La vedremo con un look scintillante, vestita di paillettes?
«No, perché le ho messe il 31 dicembre scorso. Ma la sorpresa resta: quest’anno farò quattro cambi d’abito».

Porterà i suoi figli con sé?
«Certo! Non vedono l’ora. Sofia, che va per i 14 anni, ha già svuotato la memoria del cellulare per farsi i selfie con i cantanti. E anche Mattia, che ne sta per compiere 12, vuole assolutamente incontrare i suoi beniamini: Fabio Rovazzi, Guè Pequeno...».

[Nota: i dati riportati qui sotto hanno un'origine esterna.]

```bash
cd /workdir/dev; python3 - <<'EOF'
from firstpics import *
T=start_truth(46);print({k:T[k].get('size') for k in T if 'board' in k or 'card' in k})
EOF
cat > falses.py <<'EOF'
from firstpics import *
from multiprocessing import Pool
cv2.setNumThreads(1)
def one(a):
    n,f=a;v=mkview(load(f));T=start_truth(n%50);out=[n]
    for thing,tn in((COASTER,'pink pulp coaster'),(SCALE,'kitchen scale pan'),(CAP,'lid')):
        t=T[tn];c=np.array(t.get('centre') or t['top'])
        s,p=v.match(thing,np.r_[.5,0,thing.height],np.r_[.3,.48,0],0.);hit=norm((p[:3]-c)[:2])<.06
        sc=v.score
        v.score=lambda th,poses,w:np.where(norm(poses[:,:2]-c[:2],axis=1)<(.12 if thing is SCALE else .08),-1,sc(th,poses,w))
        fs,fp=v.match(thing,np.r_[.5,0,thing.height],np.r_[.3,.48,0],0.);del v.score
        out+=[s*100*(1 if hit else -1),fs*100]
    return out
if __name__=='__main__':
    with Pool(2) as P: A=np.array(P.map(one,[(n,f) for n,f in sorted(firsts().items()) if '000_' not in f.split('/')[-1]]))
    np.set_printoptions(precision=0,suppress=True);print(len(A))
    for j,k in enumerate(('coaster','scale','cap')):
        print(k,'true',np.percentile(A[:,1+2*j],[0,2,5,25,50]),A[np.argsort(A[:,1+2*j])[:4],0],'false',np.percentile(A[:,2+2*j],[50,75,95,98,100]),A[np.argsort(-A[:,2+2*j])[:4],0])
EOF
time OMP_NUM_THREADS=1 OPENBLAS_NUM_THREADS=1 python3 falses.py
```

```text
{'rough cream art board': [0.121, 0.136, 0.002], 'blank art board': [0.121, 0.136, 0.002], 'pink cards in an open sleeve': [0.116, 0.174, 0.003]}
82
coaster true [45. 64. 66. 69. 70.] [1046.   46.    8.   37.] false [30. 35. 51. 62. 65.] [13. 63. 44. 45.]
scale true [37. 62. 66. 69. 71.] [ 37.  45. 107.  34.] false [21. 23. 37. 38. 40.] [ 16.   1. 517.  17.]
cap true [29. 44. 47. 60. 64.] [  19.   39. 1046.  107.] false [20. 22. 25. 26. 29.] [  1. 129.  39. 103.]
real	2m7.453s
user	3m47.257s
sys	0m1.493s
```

Che cosa si augura per sé e la sua famiglia nell’anno che verrà?
«Sembrerà banale, ma io vorrei che tutto restasse così com’è adesso: la famiglia, la salute, gli affetti, il lavoro».

Un sogno che le piacerebbe realizzare nei prossimi 12 mesi?
«I desideri non si dicono ad alta voce, altrimenti non si avverano» (ride).

Ha già appeso il calendario del 2019 in cucina?
«Veramente no, perché non uso calendari. Mentre i miei figli ne hanno appeso uno per gli impegni scolastici nella loro cameretta, io preferisco la mia agenda personale».

E qual è la prima data importante che ha segnato?
«Il 7 gennaio. Sono una donna molto concreta: è il lunedì in cui riparte “Mattino Cinque”».